La AP, como también Hamas, una y otra vez hacen recordar que son ellos mismos los que convierten en obsoleta una muy promocionada solución de dos estados. El hecho es que ya hace mucho tiempo que existen más de dos entidades. Después de todo, no están solamente Israel y Cisjordania, sino también la Franja de Gaza, donde Hamas procedió contra Fatah con la coerción de las armas en el verano de 2007, haciéndose así del poder. Desde entonces Hamas ha trabajado con mucho rigor en crear una realidad diferente a la de Cisjordania en el territorio bajo su control. La AP no lo hizo así en su territorio. 

De igual manera, se vio un escenario de unión y desunión entre todas las partes que entraron en diálogos agitados con respecto a los desarrollos. Bajo un secretismo absoluto, el jefe de la rama política de Hamas Ismail Hanijeh se reunió en el Líbano con jeque Hassan Nasrallah, líder de los Hezbolá apoyados por Irán. Este fue el primer encuentro de este tipo desde hacía 30 años. En el curso de su visita al Líbano, Hanijeh también se reunió con el movimiento de oposición de Bahréin, que está en contra de los nuevos desarrollos. Juntos se pusieron de acuerdo en sostener el «eje de la resistencia contra Israel». También el secretario general de Fatah se daba prisa en la capital libanesa. El mantuvo entrevistas con el jefe del Yihad Islámico Ziyad al-Nakhalah. Eso tuvo un carácter simbólico enorme, porque el Yihad Islámico se separó de Fatah en 1994. La importancia de esta reunión fue incrementada porque el Yihad Islámico y Hamas no simpatizan entre ellos. Ahí tampoco ayudó mucho un contacto tímido entre el Presidente de la AP, Mahmoud Abbas, como partidario de Fatah y Hanijeh de Hamas. 
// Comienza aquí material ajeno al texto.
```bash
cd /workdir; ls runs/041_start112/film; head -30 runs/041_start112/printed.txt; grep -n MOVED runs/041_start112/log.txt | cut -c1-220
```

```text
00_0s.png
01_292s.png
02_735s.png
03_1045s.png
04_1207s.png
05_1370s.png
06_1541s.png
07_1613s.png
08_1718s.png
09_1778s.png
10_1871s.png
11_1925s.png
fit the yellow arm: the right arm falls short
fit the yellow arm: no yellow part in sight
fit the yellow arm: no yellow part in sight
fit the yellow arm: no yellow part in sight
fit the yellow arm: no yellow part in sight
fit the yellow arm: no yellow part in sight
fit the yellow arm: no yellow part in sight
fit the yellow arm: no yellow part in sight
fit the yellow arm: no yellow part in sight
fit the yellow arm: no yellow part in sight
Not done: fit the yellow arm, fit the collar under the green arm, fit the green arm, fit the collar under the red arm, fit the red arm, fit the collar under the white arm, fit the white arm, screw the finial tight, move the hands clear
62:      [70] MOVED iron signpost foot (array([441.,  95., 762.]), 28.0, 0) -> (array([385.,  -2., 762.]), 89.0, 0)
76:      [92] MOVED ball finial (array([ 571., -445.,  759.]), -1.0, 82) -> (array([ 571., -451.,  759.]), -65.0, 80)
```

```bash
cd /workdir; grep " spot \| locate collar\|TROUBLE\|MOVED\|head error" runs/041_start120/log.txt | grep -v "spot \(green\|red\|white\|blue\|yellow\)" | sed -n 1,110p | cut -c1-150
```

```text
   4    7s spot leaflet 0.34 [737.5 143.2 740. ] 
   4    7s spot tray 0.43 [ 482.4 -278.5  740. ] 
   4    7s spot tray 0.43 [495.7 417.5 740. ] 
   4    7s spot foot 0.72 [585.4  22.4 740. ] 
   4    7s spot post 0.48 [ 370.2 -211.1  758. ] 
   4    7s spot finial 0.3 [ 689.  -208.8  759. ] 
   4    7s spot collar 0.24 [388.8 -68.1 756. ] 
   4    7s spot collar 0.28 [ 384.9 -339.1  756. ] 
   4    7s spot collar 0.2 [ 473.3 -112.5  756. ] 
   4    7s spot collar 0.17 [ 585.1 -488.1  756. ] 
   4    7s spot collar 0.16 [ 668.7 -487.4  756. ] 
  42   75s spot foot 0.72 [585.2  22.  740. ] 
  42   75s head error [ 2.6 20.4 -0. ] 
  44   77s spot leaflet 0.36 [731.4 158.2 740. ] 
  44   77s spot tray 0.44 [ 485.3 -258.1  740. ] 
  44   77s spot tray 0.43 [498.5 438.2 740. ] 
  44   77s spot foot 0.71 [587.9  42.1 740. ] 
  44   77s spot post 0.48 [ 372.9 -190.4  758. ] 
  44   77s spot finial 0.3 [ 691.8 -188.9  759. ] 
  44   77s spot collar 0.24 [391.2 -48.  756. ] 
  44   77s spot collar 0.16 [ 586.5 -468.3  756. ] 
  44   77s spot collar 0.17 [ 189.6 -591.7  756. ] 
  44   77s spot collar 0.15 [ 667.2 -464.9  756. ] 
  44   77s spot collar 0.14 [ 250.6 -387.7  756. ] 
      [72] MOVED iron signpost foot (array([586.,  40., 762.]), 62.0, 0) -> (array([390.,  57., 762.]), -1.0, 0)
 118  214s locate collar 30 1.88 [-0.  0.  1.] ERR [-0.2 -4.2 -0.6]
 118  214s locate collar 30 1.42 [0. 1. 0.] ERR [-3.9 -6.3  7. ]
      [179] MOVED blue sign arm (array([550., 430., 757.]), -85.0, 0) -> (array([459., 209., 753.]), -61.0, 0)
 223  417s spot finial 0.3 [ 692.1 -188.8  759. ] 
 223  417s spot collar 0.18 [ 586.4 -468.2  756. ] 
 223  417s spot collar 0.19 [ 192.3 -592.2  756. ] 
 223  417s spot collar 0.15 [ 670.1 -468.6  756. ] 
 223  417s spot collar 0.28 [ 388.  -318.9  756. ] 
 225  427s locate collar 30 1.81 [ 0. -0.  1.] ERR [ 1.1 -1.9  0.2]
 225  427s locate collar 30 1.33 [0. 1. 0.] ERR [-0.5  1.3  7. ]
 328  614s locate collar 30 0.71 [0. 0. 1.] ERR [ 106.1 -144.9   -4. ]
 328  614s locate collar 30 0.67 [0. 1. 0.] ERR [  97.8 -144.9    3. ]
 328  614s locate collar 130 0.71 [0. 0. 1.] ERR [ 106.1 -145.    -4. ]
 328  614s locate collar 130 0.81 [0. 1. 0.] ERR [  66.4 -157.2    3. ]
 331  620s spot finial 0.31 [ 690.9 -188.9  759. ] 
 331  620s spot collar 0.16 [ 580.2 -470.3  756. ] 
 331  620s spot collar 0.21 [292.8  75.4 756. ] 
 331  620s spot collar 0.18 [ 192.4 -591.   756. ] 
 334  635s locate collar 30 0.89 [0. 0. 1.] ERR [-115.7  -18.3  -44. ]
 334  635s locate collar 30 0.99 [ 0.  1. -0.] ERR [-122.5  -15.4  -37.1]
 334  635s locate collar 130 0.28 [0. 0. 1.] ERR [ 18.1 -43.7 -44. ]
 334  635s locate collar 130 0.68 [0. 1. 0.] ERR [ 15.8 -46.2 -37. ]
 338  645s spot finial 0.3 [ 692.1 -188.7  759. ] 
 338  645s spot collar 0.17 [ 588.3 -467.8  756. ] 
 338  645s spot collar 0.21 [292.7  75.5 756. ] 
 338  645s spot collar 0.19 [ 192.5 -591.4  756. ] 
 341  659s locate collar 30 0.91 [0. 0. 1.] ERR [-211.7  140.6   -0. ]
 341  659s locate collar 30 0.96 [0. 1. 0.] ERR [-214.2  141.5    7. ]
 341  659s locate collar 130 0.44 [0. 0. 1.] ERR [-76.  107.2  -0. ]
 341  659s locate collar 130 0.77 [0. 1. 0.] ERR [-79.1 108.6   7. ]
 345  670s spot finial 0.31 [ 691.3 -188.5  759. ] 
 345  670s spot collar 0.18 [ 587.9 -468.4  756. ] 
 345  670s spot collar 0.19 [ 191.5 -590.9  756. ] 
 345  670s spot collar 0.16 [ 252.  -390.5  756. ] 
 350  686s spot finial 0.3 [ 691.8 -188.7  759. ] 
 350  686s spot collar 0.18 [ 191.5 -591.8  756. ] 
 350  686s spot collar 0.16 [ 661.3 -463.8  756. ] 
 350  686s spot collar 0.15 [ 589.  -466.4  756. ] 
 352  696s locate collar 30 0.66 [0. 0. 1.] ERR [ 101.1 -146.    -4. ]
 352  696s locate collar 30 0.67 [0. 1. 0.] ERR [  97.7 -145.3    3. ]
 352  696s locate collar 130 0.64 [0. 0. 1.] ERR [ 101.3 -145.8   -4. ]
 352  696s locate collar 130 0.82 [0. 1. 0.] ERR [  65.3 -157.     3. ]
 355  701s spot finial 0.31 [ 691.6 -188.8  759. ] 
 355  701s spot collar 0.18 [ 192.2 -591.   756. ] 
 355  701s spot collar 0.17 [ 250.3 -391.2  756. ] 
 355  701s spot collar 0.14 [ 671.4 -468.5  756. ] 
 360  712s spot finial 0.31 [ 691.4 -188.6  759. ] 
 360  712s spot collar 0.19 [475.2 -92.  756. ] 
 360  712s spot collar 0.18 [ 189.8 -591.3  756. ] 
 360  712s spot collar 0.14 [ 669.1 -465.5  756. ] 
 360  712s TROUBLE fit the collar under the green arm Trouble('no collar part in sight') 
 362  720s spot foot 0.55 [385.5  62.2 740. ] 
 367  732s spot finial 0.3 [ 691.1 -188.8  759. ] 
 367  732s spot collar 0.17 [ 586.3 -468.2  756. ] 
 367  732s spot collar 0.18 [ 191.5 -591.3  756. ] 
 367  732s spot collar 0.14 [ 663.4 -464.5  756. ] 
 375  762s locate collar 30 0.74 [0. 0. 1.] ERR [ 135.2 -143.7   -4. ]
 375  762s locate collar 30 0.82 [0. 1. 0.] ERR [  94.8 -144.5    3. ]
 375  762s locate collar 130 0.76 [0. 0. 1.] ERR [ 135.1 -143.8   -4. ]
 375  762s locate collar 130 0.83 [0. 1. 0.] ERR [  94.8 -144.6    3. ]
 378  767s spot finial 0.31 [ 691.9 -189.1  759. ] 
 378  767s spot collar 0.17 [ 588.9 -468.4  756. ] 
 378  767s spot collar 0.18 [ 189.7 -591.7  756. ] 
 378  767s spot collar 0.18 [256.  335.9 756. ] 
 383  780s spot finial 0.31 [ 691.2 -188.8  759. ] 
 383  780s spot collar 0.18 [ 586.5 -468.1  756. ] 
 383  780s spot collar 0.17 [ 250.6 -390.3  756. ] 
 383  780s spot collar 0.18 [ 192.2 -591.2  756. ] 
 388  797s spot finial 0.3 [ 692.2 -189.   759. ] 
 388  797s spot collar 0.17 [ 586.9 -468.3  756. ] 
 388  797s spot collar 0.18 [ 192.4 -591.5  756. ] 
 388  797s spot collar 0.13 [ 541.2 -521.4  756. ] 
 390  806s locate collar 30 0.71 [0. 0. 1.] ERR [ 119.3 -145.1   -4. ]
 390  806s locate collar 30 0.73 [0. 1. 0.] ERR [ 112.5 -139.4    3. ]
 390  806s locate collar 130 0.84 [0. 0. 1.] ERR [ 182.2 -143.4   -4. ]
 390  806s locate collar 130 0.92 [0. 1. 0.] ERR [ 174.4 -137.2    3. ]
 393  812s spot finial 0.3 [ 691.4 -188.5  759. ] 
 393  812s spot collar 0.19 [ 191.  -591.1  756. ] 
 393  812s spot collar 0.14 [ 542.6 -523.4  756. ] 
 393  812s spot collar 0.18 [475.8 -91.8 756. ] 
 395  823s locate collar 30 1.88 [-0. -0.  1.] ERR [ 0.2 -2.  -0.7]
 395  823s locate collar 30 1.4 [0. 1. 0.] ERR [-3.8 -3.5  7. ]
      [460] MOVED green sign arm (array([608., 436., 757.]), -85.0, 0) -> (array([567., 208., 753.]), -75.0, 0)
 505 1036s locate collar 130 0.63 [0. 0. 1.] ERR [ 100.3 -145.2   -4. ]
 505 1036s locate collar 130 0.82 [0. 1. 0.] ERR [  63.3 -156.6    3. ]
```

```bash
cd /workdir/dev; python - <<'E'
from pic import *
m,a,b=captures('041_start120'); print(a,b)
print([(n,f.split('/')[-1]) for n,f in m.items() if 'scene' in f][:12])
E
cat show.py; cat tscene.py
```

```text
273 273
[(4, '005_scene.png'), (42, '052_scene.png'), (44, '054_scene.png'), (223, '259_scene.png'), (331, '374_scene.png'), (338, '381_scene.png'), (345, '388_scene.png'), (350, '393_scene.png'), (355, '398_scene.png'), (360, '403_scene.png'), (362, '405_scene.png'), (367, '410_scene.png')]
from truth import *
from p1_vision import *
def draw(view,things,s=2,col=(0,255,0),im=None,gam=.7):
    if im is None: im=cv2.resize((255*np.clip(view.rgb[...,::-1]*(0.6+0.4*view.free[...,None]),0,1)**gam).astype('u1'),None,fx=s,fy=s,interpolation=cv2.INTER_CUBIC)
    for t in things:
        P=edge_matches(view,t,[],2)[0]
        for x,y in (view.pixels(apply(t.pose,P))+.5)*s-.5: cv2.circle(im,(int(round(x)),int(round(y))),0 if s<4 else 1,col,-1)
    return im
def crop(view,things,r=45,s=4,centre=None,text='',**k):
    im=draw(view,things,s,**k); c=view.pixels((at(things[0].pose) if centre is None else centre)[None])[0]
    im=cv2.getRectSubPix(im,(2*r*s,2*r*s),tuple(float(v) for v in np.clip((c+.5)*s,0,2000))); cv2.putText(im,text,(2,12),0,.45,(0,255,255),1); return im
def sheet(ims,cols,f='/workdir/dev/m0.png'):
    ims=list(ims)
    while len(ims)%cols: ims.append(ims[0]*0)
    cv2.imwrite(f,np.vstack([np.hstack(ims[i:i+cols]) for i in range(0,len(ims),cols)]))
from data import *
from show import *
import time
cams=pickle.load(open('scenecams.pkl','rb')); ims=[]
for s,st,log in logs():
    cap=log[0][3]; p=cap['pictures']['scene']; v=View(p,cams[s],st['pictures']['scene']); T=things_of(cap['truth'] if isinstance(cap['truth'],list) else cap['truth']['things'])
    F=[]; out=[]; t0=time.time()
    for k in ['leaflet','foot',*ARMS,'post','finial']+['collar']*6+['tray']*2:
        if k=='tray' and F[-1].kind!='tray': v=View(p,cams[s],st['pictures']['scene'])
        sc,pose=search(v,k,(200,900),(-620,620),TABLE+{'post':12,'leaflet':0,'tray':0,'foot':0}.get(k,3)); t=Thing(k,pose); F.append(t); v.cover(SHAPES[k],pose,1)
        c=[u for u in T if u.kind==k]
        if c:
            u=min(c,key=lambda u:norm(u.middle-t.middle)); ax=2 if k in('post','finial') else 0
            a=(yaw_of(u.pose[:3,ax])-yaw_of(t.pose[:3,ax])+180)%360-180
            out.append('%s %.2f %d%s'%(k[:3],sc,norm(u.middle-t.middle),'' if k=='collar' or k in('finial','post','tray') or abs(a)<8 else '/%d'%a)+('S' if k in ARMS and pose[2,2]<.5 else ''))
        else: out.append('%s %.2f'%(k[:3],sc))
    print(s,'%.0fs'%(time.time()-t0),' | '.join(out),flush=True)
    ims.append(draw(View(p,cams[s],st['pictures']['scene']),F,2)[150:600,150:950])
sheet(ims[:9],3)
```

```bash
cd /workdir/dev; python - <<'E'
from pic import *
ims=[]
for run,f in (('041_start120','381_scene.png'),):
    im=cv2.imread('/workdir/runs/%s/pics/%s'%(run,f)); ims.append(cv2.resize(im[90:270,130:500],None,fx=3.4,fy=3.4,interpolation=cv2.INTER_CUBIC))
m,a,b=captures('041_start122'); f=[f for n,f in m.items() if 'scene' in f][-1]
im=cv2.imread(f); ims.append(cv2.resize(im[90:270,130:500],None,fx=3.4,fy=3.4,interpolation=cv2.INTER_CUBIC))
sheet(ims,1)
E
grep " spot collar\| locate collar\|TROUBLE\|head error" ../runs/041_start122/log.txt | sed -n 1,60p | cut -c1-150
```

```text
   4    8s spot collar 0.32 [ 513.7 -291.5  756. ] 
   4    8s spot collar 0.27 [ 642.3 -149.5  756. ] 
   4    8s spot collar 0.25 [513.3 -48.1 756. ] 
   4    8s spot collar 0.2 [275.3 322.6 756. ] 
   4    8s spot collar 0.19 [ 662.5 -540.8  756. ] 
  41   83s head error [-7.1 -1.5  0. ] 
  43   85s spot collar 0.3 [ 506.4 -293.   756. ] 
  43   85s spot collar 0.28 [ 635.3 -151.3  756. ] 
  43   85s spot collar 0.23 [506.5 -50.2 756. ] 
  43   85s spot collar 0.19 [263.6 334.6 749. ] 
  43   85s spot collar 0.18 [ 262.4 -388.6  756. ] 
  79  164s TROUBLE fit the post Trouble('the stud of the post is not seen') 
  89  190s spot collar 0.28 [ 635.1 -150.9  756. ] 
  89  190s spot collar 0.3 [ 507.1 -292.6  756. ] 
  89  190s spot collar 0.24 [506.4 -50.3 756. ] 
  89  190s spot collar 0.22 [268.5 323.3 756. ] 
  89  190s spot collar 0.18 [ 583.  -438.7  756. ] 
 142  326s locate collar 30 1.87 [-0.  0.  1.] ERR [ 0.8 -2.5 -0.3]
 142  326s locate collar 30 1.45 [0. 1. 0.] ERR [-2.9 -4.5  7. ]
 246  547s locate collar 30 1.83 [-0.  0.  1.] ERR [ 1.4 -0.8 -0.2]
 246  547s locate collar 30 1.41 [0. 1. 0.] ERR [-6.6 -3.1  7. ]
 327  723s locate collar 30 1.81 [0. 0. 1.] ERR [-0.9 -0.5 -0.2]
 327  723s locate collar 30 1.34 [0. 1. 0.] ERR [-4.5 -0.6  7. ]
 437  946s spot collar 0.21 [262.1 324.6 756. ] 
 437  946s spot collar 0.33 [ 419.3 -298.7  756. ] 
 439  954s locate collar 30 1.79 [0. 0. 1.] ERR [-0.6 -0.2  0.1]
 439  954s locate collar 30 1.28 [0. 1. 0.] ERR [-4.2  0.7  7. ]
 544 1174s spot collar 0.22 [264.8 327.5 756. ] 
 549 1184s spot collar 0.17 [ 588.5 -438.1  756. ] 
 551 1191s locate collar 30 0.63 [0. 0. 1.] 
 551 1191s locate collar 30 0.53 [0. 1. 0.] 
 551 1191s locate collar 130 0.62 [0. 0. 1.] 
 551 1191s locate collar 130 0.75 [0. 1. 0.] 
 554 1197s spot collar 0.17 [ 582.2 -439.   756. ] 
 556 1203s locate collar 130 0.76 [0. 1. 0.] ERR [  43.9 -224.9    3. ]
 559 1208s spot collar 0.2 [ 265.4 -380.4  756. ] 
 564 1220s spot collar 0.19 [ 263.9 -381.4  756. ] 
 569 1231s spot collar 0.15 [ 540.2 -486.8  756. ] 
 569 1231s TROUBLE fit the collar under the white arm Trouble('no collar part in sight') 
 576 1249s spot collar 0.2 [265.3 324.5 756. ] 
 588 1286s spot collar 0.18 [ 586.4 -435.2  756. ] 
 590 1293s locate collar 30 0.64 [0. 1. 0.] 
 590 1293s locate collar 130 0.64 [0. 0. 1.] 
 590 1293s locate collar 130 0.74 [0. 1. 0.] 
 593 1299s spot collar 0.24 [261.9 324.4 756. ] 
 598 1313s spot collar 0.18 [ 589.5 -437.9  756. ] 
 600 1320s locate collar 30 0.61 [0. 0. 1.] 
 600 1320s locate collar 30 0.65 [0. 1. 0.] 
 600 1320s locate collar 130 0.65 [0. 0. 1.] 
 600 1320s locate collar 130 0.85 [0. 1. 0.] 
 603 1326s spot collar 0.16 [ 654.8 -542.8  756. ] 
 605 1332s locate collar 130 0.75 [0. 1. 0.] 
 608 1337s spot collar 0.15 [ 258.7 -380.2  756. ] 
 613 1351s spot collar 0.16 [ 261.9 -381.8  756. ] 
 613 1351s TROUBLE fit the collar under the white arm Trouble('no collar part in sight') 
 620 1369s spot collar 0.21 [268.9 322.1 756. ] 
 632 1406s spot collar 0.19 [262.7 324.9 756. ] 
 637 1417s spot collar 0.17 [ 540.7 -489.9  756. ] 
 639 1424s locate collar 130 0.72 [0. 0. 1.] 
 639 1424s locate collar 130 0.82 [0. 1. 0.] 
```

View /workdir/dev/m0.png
Mientras que los palestinos una y otra vez le reprochan crímenes de guerra a Israel y lo acusan de estar asesinando a su pueblo, ellos hace muchos años demuestran que para derramar sangre no necesariamente se necesita un enemigo de afuera. En los últimos años, más palestinos perdieron la vida por asesinatos de sus propios compatriotas, de lo que se le puede imputar a Israel. Hamas no solo asesina en la Franja de Gaza, y la AP en las regiones autónomas de Cisjordania, sino que les gusta también atacarse unos a otros de manera «transfronteriza». El presidente de la AP, Mahmoud Abbas, prácticamente no se anima a entrar a la Franja de Gaza. Sus compañeros de Fatah que residen allí, también viven en constante peligro, al igual que los partidarios de Hamas en Cisjordania. Ellos nunca pueden estar seguros de su vida, porque están peleados a muerte. 
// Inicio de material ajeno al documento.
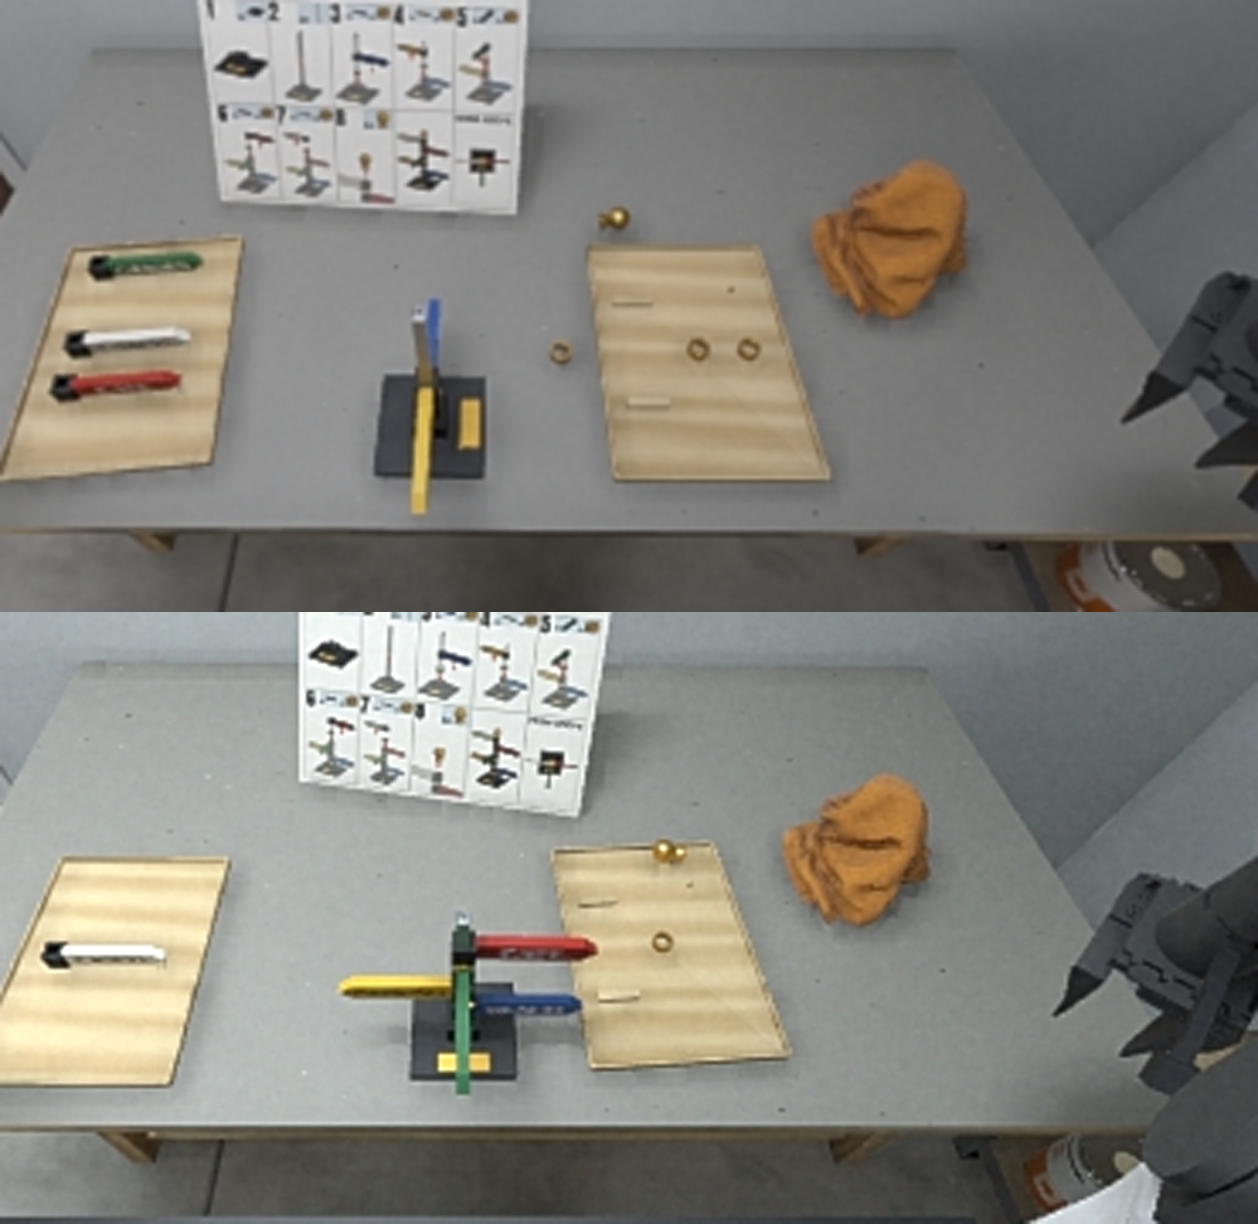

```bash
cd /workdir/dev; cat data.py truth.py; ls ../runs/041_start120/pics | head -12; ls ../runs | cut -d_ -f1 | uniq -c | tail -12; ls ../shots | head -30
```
Hubo muchos intentos de arreglar la rotura probablemente más grande en la historia de los palestinos, que comenzó con la fundación de Hamas (islamistas radicales) en 1987, y que fue definitiva con las últimas elecciones realizadas de la AP en 2006. Esta desunión incluso superó a varias guerras de trincheras en Jordania en la década de 1970, y en el Líbano, en la de 1980. En la transición de los años 1917 y 1918 fue la última vez, que por medio de titulares enormes, deambulaba por el mundo la noticia que los grupos palestinos peleados se habrían reconciliado. Ya en Diciembre de 2011, y también en 2014, se habló de eso. En la última ronda de las negociaciones de reconciliación, Israel se precipitó con la declaración de que todo sería mera falacia y que nunca sería hecho realidad. Aquella vez Israel recibió mucha crítica, que habría juzgado apresuradamente y no daría una oportunidad para un nuevo comienzo palestino. El hecho es que Israel le había «dado en el clavo»: no hay rastro de reconciliación de los dos grupos palestinos reñidos; todo lo contrario. Nunca fueron terminadas las negociaciones. Los asesinatos entre ellos continuaron como hasta entonces. 

Ante el trasfondo de la normalización, que realizaron algunos estados árabes frente a Israel, los medios de comunicación nuevamente se dedicaron a la pregunta de si todavía podría llegarse a una reconciliación. En realidad, sería una dinámica sumamente natural, conocida de casi todas las ramas de la vida. Dos partidos enemistados repentinamente se solidarizan en cuanto entra un tercero en el juego. Los diálogos agitados de los palestinos, no obstante, señalan en otra dirección: se es fiel a sí mismo en la línea de seguir diciendo un «no» categórico a todo; también a la reconciliación entre hermanos.